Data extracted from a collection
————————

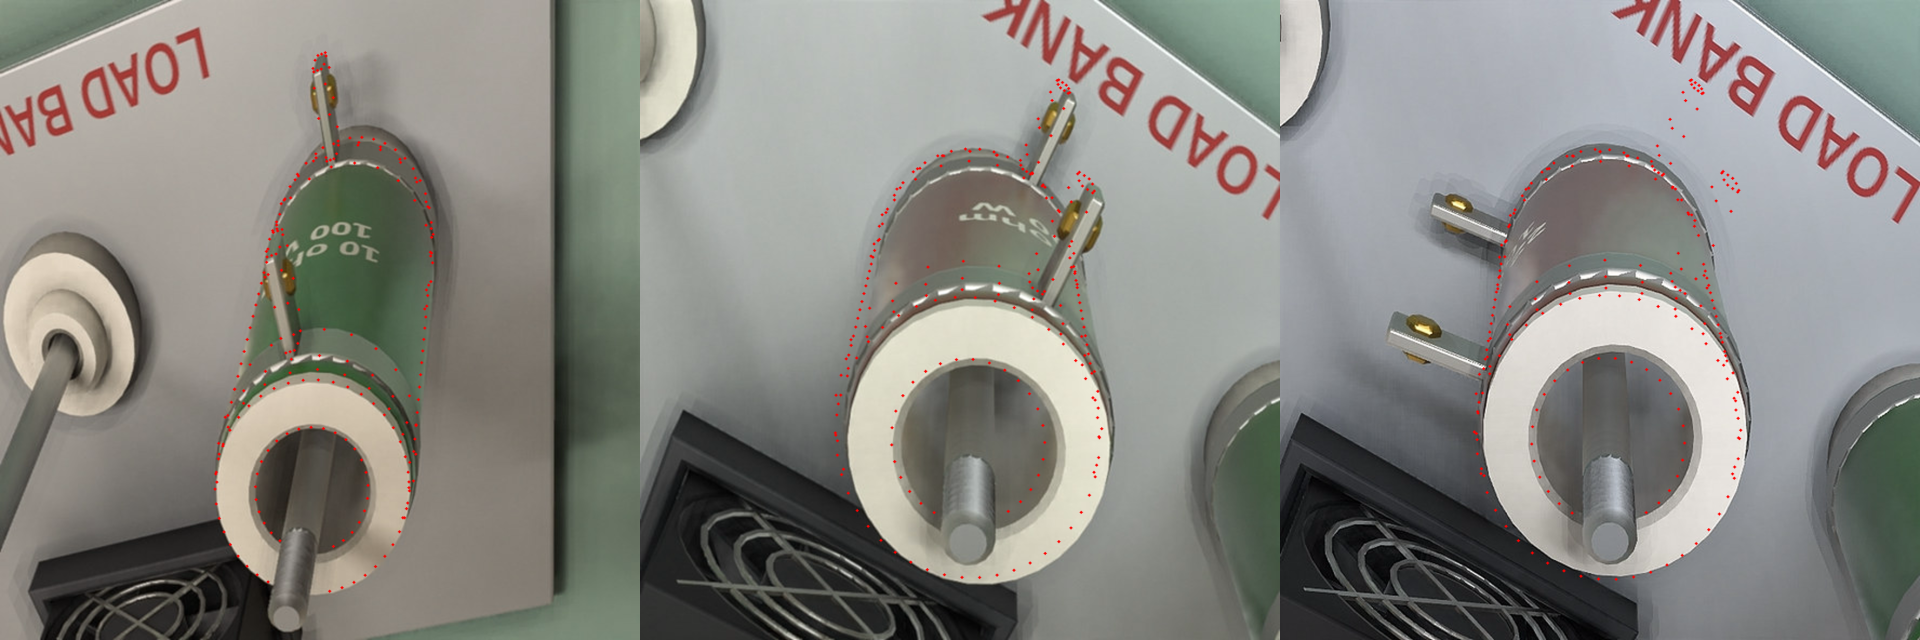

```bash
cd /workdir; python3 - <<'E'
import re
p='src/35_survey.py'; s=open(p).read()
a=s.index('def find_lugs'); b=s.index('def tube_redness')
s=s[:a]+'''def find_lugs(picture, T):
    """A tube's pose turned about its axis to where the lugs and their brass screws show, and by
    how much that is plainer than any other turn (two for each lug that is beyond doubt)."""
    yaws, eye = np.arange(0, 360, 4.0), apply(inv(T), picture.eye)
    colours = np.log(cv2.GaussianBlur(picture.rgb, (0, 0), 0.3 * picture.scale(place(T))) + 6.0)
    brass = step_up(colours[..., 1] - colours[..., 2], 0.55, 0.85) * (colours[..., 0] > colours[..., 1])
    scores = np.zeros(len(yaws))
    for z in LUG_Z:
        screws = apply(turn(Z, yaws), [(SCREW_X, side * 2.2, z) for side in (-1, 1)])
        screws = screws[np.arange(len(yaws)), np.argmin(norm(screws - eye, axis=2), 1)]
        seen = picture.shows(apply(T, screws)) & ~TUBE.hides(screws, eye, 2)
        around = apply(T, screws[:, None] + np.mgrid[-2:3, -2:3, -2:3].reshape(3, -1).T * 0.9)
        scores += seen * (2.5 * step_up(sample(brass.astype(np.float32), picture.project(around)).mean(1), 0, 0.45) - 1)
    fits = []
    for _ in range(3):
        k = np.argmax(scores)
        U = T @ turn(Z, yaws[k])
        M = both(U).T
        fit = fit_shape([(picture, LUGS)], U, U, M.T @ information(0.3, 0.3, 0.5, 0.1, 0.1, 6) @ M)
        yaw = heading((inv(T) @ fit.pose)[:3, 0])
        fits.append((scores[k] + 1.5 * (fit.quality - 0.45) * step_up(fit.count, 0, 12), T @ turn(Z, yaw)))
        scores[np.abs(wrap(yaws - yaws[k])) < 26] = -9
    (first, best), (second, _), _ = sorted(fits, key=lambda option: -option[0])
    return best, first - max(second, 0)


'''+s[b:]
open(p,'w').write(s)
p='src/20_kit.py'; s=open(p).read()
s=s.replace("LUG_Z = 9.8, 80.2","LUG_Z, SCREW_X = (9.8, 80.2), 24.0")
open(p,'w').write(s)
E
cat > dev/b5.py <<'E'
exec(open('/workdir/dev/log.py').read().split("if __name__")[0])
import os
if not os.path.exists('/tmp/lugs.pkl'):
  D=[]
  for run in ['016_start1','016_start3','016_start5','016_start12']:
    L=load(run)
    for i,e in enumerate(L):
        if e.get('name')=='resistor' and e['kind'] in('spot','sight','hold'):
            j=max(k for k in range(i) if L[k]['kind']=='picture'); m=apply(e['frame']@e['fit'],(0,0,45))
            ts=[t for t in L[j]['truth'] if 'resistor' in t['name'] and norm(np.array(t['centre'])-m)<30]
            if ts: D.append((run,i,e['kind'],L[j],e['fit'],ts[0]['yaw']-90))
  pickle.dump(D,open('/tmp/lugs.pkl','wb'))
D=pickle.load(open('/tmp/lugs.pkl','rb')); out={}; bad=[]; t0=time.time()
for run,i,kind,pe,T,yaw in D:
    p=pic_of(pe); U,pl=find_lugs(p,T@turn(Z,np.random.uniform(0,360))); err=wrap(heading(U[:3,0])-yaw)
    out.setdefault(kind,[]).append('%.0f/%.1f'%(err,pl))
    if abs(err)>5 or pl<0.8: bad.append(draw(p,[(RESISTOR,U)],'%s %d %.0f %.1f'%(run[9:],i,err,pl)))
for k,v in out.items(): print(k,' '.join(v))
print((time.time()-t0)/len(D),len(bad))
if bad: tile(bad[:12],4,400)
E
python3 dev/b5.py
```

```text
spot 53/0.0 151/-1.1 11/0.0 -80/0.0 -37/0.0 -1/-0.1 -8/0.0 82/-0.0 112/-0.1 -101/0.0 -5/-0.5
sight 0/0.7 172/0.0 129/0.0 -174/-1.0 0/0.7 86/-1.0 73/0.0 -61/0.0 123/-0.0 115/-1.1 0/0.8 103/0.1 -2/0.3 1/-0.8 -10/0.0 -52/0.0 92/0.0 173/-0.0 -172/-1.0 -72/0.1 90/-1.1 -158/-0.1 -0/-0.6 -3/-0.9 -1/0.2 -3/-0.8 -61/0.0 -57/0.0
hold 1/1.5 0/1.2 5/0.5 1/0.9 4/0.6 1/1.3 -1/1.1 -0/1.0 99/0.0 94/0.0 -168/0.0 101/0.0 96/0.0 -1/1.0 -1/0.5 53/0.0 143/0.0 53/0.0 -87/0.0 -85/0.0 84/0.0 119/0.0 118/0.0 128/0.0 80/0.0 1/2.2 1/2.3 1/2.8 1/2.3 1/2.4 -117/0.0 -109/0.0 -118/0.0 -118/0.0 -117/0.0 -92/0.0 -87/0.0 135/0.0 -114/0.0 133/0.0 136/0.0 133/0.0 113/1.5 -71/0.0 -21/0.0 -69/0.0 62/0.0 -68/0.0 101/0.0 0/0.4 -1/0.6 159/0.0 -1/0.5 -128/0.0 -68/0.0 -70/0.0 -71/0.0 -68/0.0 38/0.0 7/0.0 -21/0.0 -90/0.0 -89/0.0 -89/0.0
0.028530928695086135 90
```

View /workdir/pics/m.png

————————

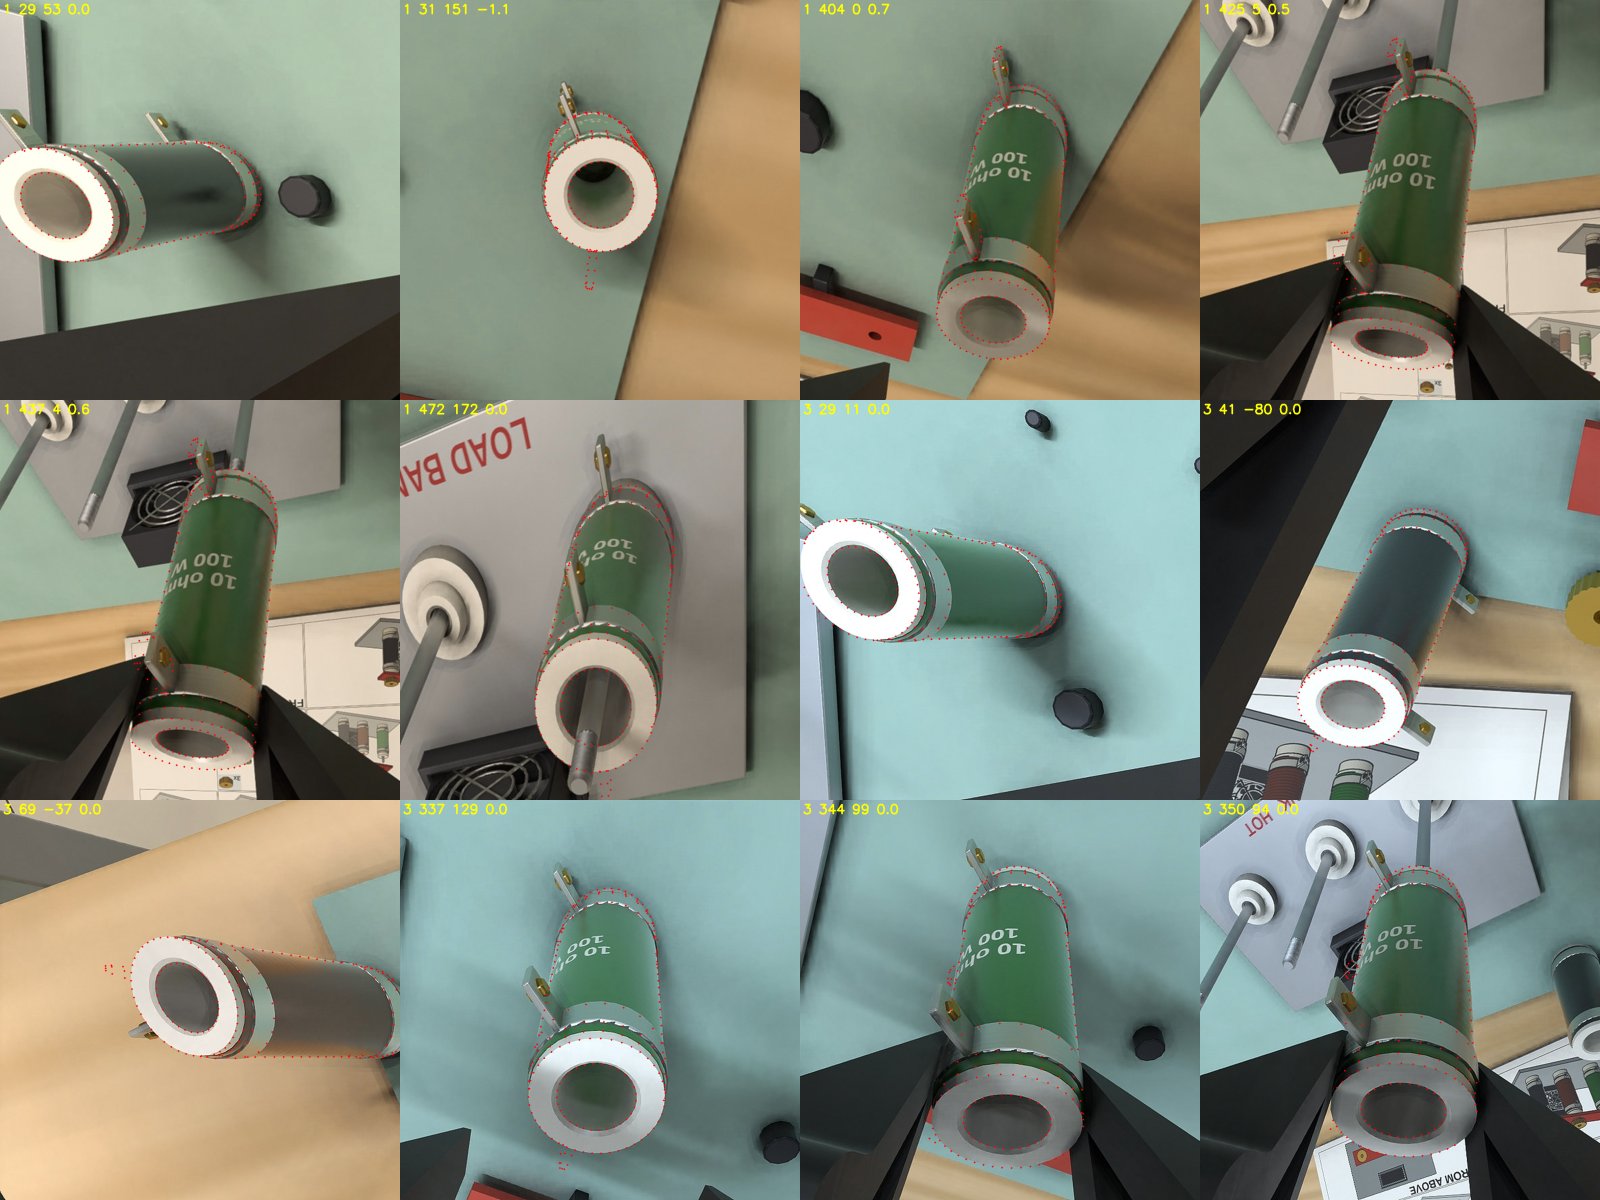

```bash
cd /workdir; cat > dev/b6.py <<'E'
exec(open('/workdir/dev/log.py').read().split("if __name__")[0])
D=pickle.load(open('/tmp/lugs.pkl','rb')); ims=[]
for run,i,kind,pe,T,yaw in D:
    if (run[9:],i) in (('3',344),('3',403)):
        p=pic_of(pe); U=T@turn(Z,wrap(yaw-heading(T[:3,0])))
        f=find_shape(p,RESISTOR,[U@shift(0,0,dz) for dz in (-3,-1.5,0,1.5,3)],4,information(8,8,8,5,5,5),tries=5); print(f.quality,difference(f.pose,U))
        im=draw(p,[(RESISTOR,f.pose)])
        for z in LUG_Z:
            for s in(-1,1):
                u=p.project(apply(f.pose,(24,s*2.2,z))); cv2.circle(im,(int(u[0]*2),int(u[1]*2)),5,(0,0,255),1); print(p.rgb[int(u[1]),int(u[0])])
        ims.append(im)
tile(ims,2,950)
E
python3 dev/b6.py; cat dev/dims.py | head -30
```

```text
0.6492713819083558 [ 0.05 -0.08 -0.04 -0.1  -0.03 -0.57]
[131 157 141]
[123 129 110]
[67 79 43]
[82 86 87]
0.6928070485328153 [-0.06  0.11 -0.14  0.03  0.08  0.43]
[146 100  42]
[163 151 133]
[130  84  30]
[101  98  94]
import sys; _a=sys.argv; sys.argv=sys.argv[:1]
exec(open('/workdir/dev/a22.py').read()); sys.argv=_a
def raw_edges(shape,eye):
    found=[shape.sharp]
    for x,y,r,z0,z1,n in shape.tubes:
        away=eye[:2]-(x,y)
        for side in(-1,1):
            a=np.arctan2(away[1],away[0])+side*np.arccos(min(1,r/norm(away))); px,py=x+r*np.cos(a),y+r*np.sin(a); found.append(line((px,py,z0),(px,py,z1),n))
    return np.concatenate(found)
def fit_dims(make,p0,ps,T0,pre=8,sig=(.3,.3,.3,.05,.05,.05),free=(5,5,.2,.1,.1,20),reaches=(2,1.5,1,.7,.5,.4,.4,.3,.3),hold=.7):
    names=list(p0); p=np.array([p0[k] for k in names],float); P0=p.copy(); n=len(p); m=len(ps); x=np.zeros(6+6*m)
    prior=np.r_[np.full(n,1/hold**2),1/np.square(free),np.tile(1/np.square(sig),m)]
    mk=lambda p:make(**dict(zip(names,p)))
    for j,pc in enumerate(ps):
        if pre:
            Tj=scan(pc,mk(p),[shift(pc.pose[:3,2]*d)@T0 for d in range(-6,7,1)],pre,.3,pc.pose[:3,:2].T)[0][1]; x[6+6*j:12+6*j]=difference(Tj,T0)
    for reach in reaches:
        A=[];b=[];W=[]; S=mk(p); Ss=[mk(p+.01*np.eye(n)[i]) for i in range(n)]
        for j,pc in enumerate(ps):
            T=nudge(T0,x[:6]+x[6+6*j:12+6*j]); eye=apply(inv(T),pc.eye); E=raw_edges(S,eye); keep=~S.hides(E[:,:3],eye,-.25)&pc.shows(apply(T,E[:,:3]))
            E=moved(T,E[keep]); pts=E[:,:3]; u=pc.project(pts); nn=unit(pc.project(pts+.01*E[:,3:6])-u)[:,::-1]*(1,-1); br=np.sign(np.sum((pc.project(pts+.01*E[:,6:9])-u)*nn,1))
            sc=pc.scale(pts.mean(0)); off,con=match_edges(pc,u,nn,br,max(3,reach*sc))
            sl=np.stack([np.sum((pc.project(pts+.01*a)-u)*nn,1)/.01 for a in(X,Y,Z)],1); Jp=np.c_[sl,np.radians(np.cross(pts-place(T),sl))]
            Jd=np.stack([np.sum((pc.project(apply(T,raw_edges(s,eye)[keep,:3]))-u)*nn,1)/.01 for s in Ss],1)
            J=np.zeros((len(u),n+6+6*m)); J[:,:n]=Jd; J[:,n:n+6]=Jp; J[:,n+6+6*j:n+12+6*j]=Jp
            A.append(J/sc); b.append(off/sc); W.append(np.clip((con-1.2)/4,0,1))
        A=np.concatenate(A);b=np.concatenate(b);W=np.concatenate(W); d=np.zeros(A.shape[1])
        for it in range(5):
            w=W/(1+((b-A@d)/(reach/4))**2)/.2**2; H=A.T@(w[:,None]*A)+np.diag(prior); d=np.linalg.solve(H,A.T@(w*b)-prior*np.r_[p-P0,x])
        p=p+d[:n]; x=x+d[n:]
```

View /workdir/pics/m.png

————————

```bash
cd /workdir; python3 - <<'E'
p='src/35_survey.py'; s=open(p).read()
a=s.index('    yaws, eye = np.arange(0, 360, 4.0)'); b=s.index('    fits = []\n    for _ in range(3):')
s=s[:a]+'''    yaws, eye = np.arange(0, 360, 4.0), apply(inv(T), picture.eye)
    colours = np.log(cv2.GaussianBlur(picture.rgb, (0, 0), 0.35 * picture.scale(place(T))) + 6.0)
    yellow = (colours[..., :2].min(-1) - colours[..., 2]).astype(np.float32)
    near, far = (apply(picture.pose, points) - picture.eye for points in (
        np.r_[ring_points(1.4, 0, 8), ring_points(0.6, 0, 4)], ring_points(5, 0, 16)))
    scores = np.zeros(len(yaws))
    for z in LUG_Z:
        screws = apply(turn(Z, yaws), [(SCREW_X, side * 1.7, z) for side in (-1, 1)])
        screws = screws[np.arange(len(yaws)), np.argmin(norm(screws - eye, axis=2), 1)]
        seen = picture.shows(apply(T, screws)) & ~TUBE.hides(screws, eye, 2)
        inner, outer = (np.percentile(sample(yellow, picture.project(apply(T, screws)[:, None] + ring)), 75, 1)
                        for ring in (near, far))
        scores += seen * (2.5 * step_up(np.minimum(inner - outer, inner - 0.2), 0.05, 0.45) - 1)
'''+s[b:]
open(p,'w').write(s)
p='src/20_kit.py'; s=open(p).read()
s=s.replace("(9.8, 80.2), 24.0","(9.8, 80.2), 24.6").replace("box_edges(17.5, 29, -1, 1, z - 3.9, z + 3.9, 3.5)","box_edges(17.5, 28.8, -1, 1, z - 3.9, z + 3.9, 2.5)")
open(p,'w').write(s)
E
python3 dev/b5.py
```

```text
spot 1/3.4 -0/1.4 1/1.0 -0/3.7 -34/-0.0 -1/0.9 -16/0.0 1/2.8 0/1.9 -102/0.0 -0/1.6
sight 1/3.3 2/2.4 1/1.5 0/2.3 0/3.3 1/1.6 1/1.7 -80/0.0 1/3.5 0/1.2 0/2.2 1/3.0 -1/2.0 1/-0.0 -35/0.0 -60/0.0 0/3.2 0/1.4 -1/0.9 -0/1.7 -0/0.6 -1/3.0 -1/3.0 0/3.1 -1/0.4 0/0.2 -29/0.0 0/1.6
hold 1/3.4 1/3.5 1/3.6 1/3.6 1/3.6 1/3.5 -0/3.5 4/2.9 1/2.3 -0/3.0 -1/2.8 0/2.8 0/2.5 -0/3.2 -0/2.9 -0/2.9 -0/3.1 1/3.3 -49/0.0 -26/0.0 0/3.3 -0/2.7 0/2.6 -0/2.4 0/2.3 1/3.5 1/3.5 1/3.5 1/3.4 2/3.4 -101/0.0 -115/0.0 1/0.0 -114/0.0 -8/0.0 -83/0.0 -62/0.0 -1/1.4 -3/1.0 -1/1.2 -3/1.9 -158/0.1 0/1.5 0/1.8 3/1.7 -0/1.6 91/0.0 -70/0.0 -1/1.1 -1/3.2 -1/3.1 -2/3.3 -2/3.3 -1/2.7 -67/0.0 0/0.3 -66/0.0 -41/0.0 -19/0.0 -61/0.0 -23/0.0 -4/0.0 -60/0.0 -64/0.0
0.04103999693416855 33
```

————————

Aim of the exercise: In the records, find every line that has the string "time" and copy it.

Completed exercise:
D=pickle.load(open('/tmp/lugs.pkl','rb')); out={}; bad=[]; t0=time.time()
print((time.time()-t0)/len(D),len(bad))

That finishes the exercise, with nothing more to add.